Last week, the U.S. Food and Drug Administration (FDA) held its first public hearing on regulating cannabidiol (CBD). Over the last several years, CBD has been growing in popularity as a health and wellness product. That popularity has only been amplified by the passage of the 2018 Farm Bill, which removed hemp and hemp-derived products (CBD included) from the federal government’s list of controlled substances.
At stake in these hearings is a potentially billion-dollar market. According to Brightfield Group, the CBD market could grow to as high as $22 billion by 2022. How the FDA decides to regulate the substance will play a significant role in how high that figure grows. Currently, there are several competing ideas about how CBD should be regulated.
Some individuals want CBD to be treated as a pharmaceutical ingredient, which means that any product containing CBD would have to go through the lengthy and arduous FDA approval process. Others would rather see CBD classified as a nutritional supplement, which carries fewer regulatory requirements before hitting the market.
Many operators in both the hemp and cannabis industry would rather see the FDA create separate categories for CBD products, depending on their intended use. Products meant to treat, diagnose or cure an illness, like GW Pharmaceuticals’ epilepsy drug Epidiolex, would be treated as a pharmaceutical while food products or extracts containing CBD would be classified as a nutritional supplement.
During the hearing, FDA officials were looking for answers to three primary issue: how safe is CBD; what kind of rules should be in place to ensure product safety, quality, and consistency; and what sort of labeling requirements should govern CBD products?
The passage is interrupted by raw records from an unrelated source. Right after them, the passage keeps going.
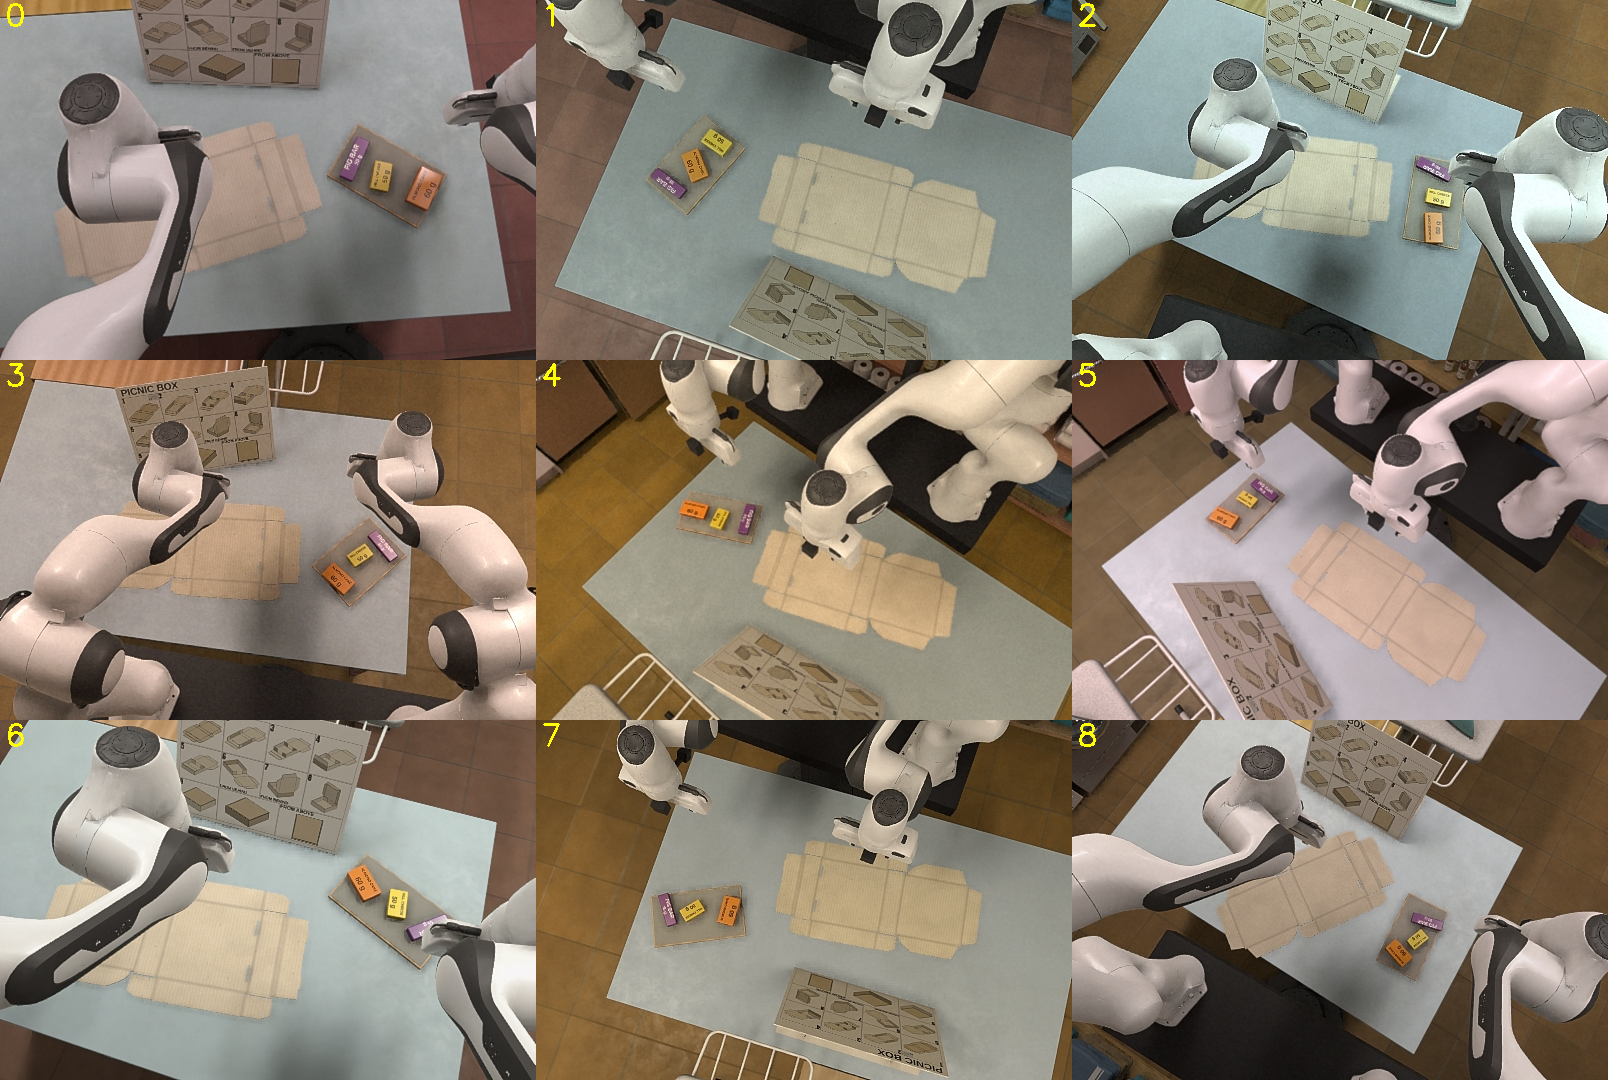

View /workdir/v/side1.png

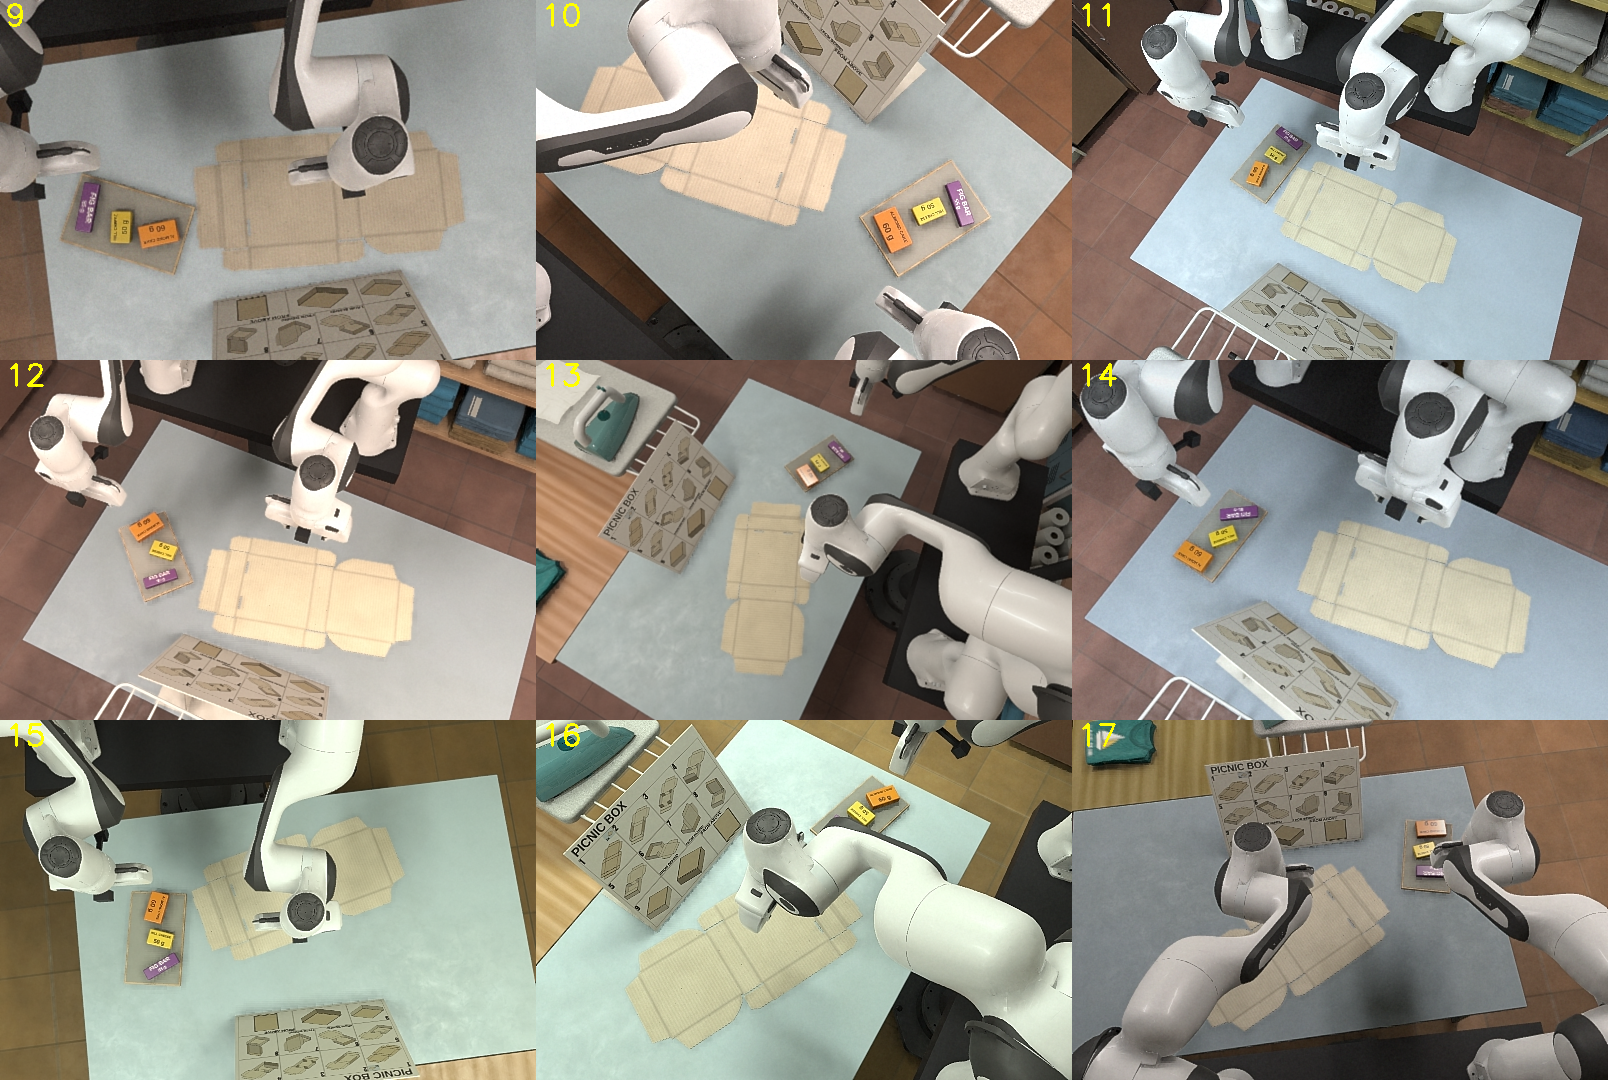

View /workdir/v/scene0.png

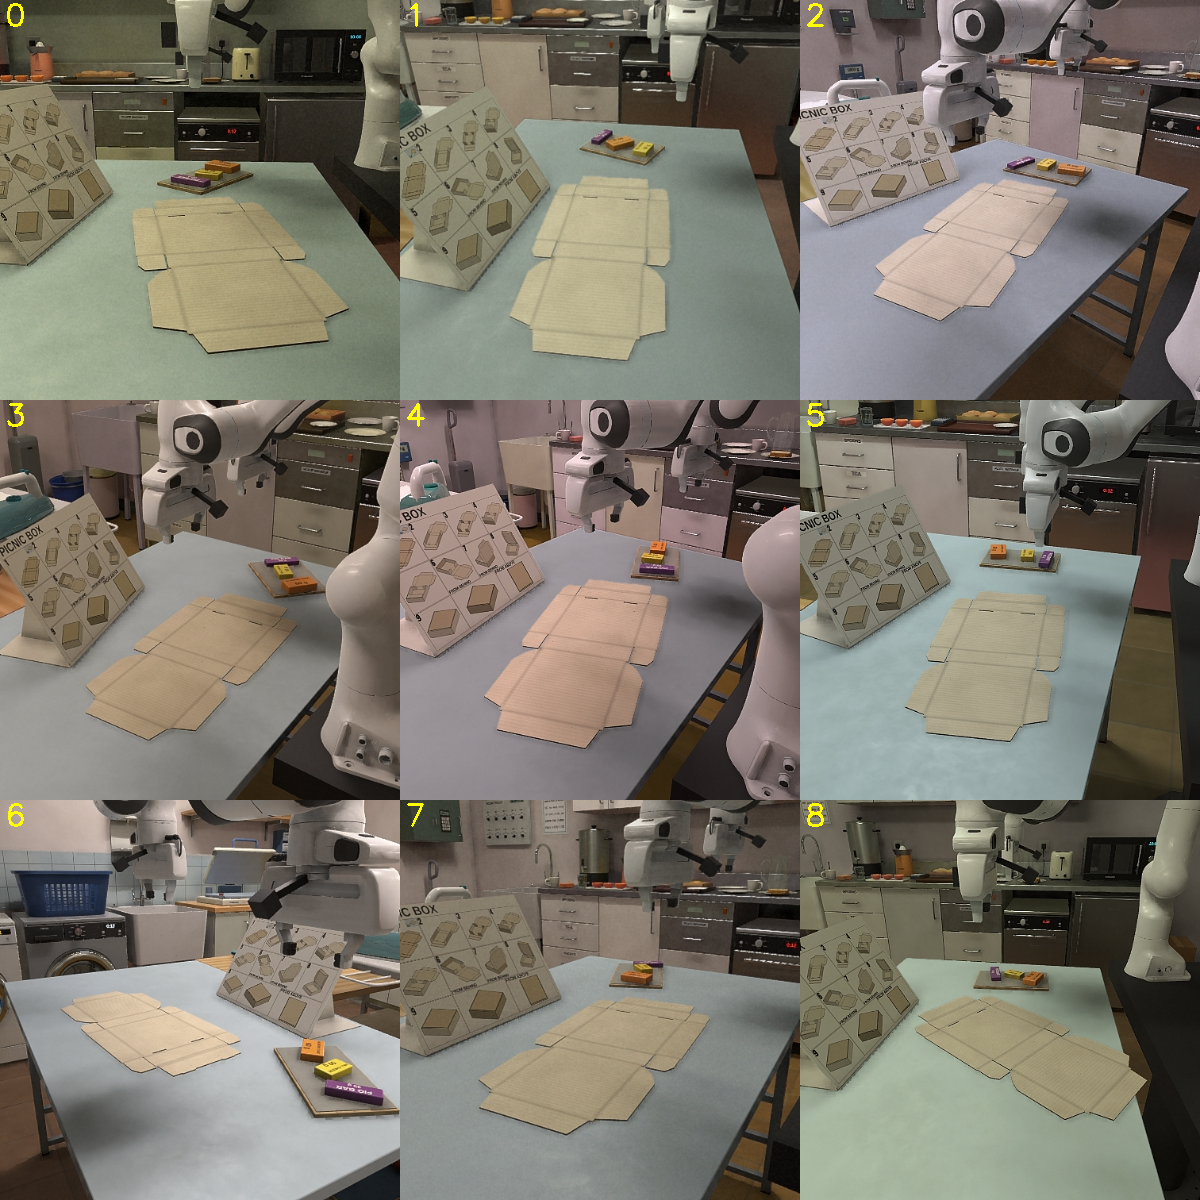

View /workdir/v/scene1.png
Listening to testimony from over 120 industry stakeholders, advocates, and medical professionals; officials heard varying responses.
While cannabis and hemp industry advocates argued for different classifications for different types of CBD products, individuals representing large biopharmaceutical companies argued tighter controls. One woman representing GW Pharmaceuticals argued that the FDA approval process was the only way to know for sure what the health effects of CBD are, arguing that her company did not know that CBD may negatively affect the liver until they conducted clinical trials.
It is also important to note that GW Pharmaceuticals is the only company with an FDA-approved CBD-based drug on the market at the moment.
While it appears that the FDA is committed to hashing out the details of how to regulate CBD, it is unlikely that the issue will be resolved soon. In a message on social media, acting FDA CIO and Principal Deputy, Dr. Amy Abernathy, emphasized that critical issues needed to be addressed before regulatory action is taken.
“Given the rapid expansion of the market, timely clarification of the path forward is critical,” Abernathy wrote, “but it’s our responsibility to ensure that the regulatory path is scientifically sound and in the interest of public health.”
An FDA appointed working group, chaired by Abernathy, is currently exploring potential regulatory pathways for CBD. Interested parties and industry stakeholders are also encouraged to provide written commentary, which can be submitted online. The deadline for written comments is July 2, 2019.